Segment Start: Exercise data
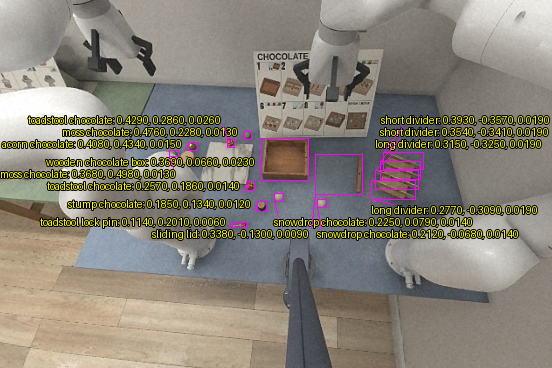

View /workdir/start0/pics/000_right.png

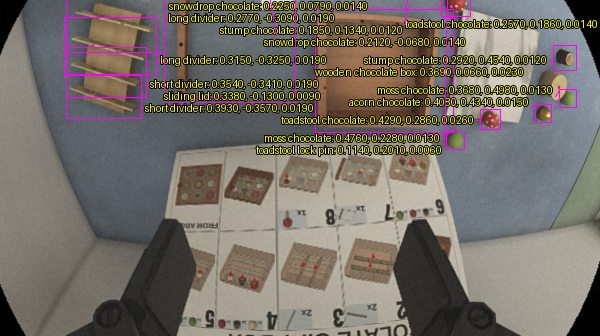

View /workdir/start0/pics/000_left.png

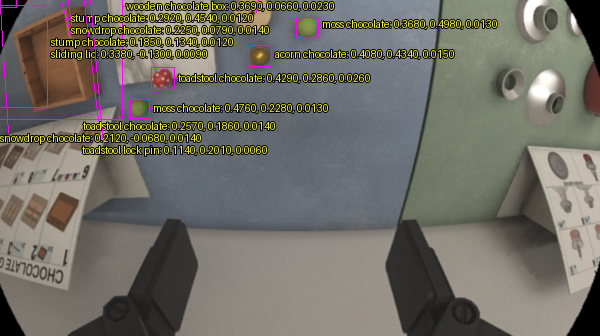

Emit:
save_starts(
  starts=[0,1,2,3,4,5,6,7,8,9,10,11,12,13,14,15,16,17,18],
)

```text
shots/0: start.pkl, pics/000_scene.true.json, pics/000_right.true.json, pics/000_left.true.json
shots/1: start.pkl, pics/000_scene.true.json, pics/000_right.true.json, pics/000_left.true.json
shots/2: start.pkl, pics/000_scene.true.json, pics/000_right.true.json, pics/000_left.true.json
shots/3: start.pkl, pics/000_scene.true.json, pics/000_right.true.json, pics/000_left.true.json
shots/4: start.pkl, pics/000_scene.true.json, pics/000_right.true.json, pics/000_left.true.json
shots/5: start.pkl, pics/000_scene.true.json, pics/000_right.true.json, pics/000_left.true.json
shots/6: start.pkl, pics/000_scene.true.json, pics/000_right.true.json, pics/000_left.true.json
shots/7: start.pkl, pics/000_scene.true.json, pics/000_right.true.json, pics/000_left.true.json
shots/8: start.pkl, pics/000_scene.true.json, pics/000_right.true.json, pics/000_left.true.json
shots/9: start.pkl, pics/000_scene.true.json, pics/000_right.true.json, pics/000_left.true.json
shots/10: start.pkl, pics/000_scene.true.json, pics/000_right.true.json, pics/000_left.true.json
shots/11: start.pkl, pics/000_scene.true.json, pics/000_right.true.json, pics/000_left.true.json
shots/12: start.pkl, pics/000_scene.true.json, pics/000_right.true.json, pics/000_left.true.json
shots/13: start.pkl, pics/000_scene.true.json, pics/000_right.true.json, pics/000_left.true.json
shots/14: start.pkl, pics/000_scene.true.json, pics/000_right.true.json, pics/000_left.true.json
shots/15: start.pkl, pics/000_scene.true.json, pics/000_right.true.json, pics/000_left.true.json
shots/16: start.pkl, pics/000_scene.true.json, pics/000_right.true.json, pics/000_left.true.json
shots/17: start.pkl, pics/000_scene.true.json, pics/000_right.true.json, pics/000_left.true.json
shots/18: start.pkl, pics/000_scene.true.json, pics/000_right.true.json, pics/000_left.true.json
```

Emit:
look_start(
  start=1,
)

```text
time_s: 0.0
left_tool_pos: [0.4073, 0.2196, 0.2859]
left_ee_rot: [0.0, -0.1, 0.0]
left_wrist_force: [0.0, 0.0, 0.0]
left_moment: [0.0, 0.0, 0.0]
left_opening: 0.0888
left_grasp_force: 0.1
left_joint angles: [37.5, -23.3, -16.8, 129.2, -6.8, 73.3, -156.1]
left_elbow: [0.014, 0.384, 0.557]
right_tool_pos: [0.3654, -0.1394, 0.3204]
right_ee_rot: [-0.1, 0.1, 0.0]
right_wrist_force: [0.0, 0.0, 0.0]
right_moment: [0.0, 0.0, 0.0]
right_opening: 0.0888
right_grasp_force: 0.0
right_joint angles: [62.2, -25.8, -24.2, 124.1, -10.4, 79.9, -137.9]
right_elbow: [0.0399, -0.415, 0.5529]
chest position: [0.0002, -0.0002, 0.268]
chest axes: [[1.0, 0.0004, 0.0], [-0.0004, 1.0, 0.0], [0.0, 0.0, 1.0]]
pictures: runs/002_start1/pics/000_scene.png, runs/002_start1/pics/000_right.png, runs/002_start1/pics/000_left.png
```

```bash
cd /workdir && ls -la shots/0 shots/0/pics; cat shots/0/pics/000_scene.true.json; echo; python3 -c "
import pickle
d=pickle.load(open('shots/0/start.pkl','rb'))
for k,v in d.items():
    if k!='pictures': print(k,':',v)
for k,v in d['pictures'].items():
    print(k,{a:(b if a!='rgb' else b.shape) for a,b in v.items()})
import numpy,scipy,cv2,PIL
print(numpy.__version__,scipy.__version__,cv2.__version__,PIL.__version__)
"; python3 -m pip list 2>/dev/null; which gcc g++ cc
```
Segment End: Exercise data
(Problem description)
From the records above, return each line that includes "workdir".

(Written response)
View /workdir/start0/pics/000_right.png
View /workdir/start0/pics/000_left.png
cd /workdir && ls -la shots/0 shots/0/pics; cat shots/0/pics/000_scene.true.json; echo; python3 -c "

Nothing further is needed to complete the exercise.